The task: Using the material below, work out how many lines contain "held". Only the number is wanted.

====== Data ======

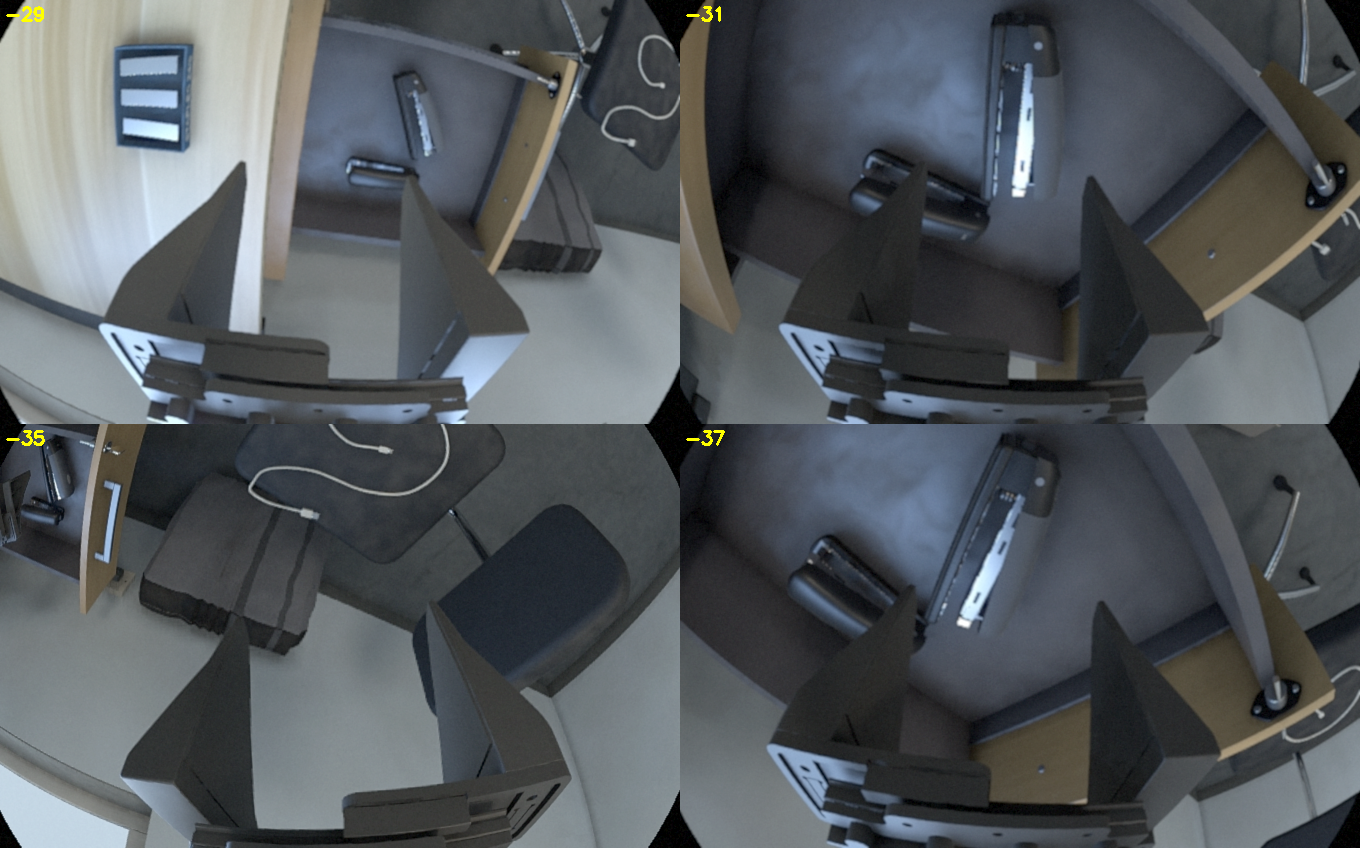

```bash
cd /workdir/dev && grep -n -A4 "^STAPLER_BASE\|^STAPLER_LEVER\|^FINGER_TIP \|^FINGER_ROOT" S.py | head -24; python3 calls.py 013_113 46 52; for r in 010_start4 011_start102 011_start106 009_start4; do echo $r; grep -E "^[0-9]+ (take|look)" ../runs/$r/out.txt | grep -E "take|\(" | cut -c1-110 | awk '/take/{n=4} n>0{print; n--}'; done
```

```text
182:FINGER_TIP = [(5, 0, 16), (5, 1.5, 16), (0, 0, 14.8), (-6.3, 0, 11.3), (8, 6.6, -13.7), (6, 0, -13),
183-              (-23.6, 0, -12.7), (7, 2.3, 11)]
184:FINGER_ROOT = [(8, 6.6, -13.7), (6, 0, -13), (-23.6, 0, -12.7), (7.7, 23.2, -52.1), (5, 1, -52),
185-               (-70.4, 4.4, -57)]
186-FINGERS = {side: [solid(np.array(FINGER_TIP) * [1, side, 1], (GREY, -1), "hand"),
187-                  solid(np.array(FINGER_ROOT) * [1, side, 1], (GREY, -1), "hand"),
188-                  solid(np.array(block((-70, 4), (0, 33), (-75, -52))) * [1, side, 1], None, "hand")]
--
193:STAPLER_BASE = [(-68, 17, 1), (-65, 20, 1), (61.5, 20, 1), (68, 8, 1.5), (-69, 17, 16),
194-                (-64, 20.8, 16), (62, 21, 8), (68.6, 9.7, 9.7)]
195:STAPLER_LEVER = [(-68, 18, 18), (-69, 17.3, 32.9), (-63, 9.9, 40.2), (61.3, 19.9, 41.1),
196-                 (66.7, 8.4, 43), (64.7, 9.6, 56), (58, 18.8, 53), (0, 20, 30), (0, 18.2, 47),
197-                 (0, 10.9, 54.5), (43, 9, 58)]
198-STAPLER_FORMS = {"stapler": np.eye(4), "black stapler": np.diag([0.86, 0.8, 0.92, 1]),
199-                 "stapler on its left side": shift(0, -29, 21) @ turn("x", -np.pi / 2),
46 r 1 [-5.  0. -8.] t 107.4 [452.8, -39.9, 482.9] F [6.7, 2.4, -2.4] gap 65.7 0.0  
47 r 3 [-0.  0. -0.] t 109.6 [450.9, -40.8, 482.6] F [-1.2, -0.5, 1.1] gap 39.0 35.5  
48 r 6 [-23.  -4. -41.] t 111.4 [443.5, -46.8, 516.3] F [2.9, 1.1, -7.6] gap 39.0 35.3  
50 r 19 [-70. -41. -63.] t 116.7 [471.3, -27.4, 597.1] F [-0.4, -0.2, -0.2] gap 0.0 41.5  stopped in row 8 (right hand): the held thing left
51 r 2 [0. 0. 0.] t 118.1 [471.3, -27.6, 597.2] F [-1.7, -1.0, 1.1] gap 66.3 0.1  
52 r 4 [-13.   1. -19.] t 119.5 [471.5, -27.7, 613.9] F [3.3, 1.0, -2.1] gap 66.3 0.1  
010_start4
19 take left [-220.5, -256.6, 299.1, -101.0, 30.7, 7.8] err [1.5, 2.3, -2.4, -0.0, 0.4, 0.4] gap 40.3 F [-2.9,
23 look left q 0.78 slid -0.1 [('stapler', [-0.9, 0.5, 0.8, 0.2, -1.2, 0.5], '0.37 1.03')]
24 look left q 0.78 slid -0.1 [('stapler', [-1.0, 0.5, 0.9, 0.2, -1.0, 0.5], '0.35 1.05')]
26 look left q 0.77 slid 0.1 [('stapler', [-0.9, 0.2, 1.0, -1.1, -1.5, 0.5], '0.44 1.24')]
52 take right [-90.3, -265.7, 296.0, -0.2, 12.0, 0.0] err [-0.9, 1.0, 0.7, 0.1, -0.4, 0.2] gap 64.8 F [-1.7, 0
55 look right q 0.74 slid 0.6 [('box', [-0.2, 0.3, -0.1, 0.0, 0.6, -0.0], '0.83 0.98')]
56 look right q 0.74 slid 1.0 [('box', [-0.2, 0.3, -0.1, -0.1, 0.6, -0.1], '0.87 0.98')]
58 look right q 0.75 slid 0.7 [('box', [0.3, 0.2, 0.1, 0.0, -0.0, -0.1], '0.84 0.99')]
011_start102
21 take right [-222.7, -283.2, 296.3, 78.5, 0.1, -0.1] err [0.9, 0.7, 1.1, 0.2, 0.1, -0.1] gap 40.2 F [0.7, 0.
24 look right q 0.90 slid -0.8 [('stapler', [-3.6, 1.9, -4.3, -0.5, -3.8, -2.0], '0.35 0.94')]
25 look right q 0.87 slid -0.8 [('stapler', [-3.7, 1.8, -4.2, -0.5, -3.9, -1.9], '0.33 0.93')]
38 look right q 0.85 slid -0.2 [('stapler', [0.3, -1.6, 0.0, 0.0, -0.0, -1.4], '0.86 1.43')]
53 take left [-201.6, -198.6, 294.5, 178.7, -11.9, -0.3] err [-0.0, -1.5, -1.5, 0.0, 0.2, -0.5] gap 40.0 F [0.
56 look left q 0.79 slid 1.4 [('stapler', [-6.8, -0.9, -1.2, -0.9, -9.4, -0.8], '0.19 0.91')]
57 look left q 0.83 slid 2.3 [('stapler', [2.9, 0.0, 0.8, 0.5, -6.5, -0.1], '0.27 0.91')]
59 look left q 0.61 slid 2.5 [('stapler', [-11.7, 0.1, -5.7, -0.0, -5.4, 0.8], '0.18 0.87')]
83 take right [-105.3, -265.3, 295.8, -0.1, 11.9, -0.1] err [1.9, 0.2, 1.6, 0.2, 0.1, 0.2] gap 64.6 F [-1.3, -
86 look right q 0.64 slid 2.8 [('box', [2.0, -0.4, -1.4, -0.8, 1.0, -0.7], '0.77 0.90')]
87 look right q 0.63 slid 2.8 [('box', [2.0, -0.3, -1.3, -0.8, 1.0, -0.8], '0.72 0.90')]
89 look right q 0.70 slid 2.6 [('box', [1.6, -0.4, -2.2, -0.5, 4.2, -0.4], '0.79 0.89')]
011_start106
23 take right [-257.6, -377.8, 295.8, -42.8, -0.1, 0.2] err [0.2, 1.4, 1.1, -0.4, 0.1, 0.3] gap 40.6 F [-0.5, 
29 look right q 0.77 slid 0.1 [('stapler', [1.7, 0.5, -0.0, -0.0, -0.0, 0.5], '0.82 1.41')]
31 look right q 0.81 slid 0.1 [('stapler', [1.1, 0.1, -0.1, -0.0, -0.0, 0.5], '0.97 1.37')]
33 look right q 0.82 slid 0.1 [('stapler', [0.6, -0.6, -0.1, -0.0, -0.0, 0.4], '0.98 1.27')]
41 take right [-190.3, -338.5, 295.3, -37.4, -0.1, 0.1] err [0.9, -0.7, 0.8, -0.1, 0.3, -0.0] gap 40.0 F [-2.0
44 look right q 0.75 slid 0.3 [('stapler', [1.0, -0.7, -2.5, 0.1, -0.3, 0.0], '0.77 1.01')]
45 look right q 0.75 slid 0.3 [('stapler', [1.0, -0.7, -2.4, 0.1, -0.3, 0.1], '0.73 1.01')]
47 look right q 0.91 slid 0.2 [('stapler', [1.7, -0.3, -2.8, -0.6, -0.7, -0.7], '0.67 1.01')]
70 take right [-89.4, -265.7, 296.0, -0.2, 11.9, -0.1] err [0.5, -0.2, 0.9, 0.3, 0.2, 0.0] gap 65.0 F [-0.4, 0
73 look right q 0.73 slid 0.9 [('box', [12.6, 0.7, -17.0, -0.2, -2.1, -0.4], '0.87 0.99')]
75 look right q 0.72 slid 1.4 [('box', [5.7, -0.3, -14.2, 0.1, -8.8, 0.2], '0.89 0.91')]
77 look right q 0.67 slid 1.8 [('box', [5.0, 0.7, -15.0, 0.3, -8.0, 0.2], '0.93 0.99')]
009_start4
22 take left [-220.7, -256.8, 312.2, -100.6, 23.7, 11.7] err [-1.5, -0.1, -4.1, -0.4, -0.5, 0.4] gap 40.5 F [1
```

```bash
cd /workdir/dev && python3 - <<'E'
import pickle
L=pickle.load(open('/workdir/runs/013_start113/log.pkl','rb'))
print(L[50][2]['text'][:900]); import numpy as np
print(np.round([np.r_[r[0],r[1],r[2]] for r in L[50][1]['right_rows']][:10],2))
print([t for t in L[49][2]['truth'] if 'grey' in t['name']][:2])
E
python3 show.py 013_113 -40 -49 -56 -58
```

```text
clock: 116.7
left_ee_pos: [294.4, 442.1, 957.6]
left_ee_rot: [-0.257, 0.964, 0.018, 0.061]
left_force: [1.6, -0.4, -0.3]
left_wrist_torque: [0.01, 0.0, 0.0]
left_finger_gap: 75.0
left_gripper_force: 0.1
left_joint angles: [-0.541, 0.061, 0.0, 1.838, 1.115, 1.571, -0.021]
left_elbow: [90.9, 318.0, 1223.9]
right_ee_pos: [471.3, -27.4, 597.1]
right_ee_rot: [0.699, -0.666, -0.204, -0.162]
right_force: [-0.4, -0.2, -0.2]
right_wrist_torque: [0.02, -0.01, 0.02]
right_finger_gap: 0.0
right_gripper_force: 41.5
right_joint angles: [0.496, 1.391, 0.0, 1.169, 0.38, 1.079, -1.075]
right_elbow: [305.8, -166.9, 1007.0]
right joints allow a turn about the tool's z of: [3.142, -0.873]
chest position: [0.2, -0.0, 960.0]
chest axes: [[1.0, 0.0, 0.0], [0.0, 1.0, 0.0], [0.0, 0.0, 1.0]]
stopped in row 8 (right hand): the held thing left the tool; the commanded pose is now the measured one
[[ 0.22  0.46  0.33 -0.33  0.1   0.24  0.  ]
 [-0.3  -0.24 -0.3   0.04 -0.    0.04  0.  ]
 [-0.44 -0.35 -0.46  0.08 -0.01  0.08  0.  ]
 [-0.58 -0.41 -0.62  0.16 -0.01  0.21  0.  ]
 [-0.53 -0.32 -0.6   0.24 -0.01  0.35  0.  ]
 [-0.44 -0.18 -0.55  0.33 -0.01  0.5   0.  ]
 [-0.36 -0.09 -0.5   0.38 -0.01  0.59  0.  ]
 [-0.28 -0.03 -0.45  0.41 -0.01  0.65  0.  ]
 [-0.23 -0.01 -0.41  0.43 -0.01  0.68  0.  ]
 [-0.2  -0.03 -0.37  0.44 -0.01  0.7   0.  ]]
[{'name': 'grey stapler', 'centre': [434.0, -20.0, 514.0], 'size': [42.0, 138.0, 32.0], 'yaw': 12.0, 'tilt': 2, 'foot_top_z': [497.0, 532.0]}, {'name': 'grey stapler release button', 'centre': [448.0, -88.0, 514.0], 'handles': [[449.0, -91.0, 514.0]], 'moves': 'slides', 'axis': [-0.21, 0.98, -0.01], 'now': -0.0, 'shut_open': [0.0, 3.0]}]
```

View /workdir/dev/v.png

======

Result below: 2